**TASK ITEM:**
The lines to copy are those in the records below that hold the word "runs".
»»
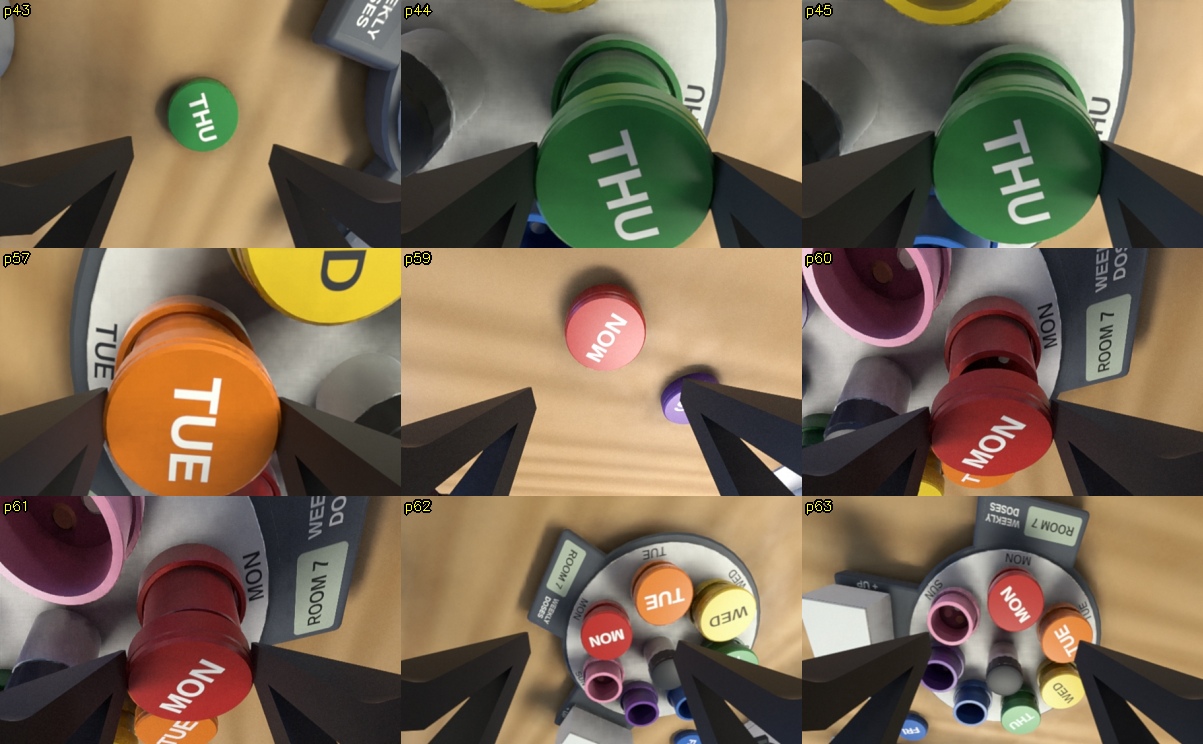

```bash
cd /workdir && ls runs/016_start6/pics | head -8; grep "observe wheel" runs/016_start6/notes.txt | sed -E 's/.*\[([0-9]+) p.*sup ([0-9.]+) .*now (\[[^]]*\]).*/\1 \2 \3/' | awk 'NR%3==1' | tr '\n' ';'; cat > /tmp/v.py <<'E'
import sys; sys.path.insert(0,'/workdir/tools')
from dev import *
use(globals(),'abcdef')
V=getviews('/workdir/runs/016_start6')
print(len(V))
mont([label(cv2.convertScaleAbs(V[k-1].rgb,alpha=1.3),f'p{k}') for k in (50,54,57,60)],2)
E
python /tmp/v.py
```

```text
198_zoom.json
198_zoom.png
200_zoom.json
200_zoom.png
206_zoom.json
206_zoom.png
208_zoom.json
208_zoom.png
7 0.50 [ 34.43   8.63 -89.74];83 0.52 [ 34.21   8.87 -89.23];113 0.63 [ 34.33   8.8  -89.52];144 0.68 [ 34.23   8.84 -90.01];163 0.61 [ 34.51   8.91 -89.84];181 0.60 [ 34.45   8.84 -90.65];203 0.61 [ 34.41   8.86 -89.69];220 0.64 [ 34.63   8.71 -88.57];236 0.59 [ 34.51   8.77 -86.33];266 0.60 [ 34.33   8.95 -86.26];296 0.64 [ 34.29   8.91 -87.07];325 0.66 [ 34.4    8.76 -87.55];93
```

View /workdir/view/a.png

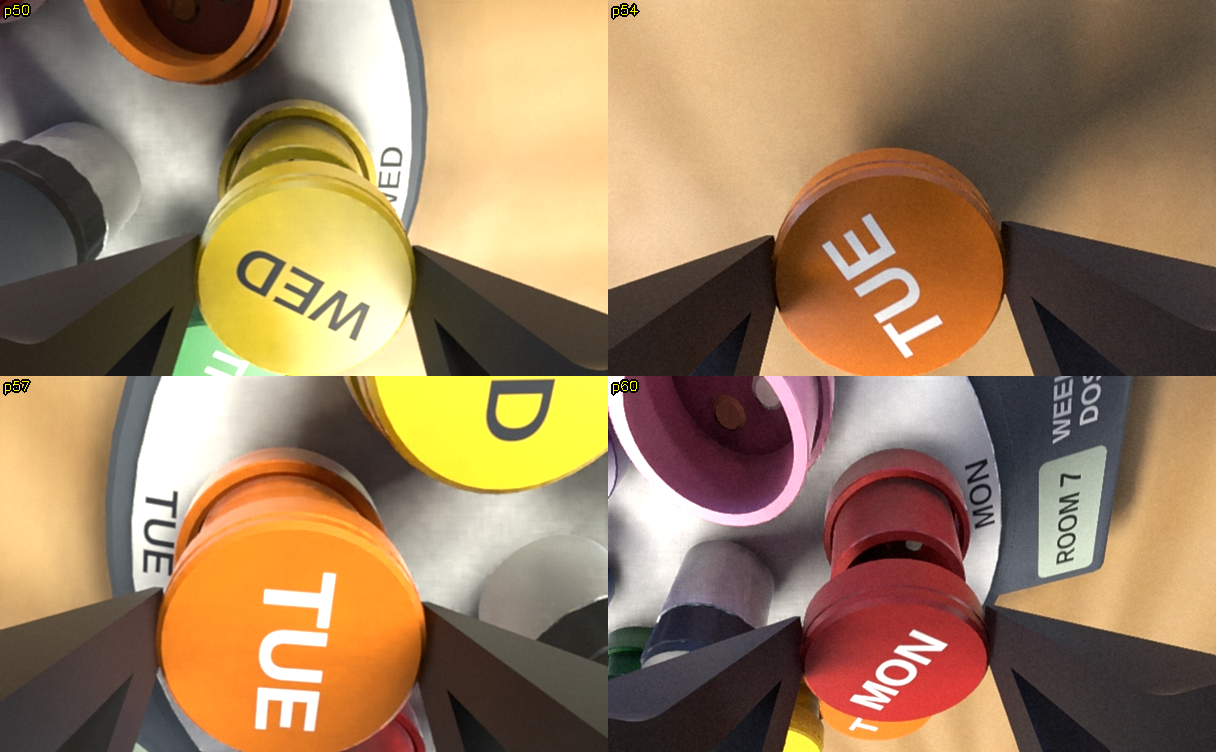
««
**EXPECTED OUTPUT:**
cd /workdir && ls runs/016_start6/pics | head -8; grep "observe wheel" runs/016_start6/notes.txt | sed -E 's/.*\[([0-9]+) p.*sup ([0-9.]+) .*now (\[[^]]*\]).*/\1 \2 \3/' | awk 'NR%3==1' | tr '\n' ';'; cat > /tmp/v.py <<'E'
V=getviews('/workdir/runs/016_start6')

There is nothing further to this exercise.